Host: Michael Kitces
I would love to see financial planning guru Michael Kitces play the Regis Philbin role of this personal finance spin-off of the once popular hit show. Contestants would work their way through a progressively harder set of questions and scenarios related to saving, spending, investing, tax-management, and estate planning until they reached the Million dollar prize. The original “lifelines” would be altered as follows:
- 50/50 → 60/40
- Phone-a-Friend → Phone-a-CFP®
- Ask the Audience → Ask your day trader brother-in-law
Fear Factors
Co-Hosts: Wes Grey of Alpha Architect and Meb Faber of Cambria Investments
This show would be a last-man-standing type battle in the ultimate challenge: sticking with an underperforming factor for a multi-year period without tapping out and succumbing to the siren song of chasing past performance. Anyone who has lived through a decade of Value underperformance can tell you they would much rather eat a mouthful of worms!
Fund Family Feud
Host: Charley Ellis
Representatives of traditional high-cost, active management shops would go toe-to-toe with their counterparts from asset management firms that are providing low-cost, rules-based and empirically derived strategies.
This one may be a bloodbath…
The Price is (Always) Right
Host: Eugene Fama
Instead of having people guess the prices of different securities to see who gets the closest, Professor Fama just tells them what the current price is and recommends they not waste their time speculating and trust that markets are efficient pricing mechanisms.
This one may not get picked up for a second season…
Are You Smarter Than A Five Star Fund Manager?
Host: Michael Mauboussin
This show would put the role of luck and randomness in markets on full display. Grade school children and successful professional money managers are given relevant, real-time data and context of the current environment and asked to predict how various asset classes will perform over the next week, month, year. Results will be reviewed in subsequent episodes. I imagine the results would shock some. Others, not so much.
Trade or No Trade
Host: Morgan Housel
If your answer is ‘yes’ more than 10% of the time, you’ll probably lose.
The Newly-advised Game
Host: Barry Ritholz
This game would truly test how well an advisor knows their prospective client – and vice versa – before entering into what should be a meaningful, long-term relationship.
Omaha Squares
Co-Hosts: Warren Buffett & Charlie Munger
This riff on Hollywood Squares would be LEGENDARY with the occupants of the tic-tac-toe cubes being other iconic investors such as Seth Klarman and Howard Marks.
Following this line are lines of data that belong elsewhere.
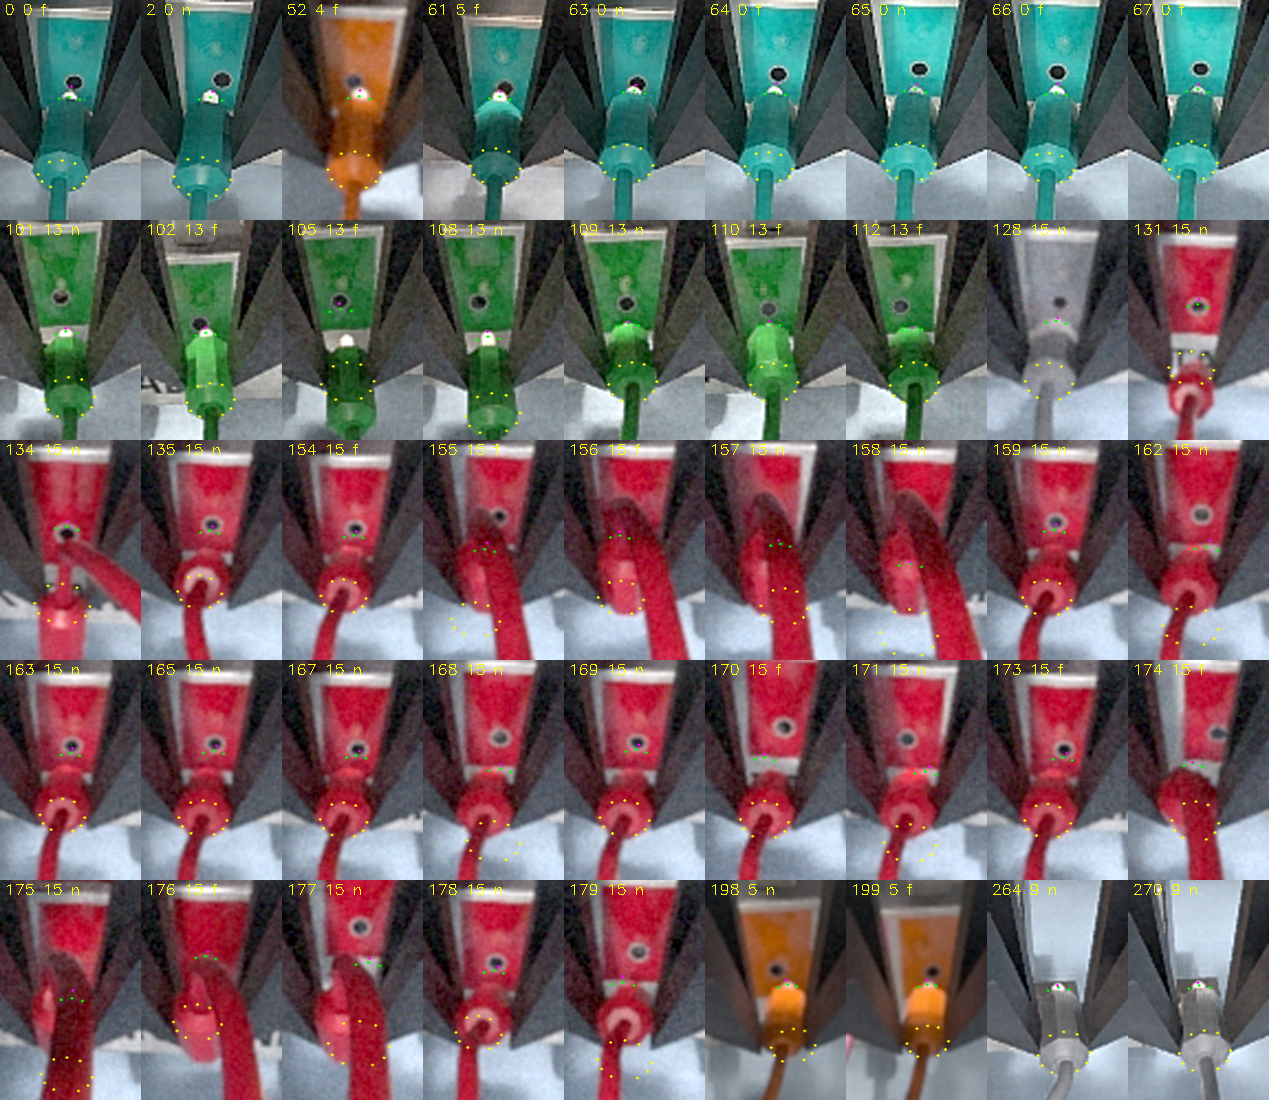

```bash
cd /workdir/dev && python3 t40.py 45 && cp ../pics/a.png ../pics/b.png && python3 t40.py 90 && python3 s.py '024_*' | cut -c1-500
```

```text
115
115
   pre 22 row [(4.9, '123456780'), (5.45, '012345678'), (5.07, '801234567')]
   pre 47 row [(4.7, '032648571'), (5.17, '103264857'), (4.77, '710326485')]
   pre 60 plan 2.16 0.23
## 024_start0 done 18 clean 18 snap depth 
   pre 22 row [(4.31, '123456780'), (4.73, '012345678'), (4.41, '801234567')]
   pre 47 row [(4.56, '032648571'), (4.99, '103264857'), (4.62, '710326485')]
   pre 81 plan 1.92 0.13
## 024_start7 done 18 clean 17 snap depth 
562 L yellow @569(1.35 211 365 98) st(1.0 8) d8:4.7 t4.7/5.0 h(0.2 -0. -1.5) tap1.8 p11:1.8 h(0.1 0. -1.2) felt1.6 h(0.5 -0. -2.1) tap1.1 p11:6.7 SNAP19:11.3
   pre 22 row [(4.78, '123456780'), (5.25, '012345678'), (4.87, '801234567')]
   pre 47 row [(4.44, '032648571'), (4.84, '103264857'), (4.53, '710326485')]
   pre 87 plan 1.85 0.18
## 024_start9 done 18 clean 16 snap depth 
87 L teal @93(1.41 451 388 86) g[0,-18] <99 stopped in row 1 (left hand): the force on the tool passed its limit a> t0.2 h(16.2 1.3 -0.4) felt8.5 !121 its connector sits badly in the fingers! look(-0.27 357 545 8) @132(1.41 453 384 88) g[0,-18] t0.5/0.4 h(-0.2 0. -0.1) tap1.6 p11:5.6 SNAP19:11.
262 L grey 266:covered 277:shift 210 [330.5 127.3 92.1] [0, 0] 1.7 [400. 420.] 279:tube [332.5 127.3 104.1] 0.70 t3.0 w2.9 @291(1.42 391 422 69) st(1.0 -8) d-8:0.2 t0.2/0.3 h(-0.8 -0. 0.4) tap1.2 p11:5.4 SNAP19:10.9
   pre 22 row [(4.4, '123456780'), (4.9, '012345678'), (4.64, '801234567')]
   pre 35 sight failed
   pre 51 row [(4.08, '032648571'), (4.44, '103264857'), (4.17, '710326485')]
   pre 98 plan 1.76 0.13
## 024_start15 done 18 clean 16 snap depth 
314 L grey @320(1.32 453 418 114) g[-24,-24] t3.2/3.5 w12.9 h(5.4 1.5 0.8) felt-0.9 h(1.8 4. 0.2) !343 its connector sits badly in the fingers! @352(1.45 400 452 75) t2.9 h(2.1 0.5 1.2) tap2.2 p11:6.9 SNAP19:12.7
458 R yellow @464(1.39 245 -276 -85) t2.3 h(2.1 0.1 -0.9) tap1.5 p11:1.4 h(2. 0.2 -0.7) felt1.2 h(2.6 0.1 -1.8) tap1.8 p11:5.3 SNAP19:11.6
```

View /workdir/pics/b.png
I won’t hold my breath for the network execs to back up a Brinks truck to my house for the rights to these ideas, but these tongue-in-cheek concepts would be a vast improvement over a lot of what passes for financial television these days. The reality is that prudent investing isn’t supposed to be entertaining and unfortunately, to many people, translating valuable financial concepts to a medium such as television is the equivalent of watching paint dry while eating broccoli.
I’m not faulting CNBC for putting on the programming that they do. Their job is to sell ads and boost ratings. Fear and greed happen to be their best levers to pull for doing that. I’m guilty of watching it myself sometimes, as there are certain shows or guests I find entertaining and interesting. But I am careful to not confuse what’s interesting with what’s actionable. As a rule of thumb, the higher a pundit’s confidence level is on a given topic, the higher your level of skepticism should be.
So those are the kinds of things I dream about. I should probably go see a therapist, shouldn’t I?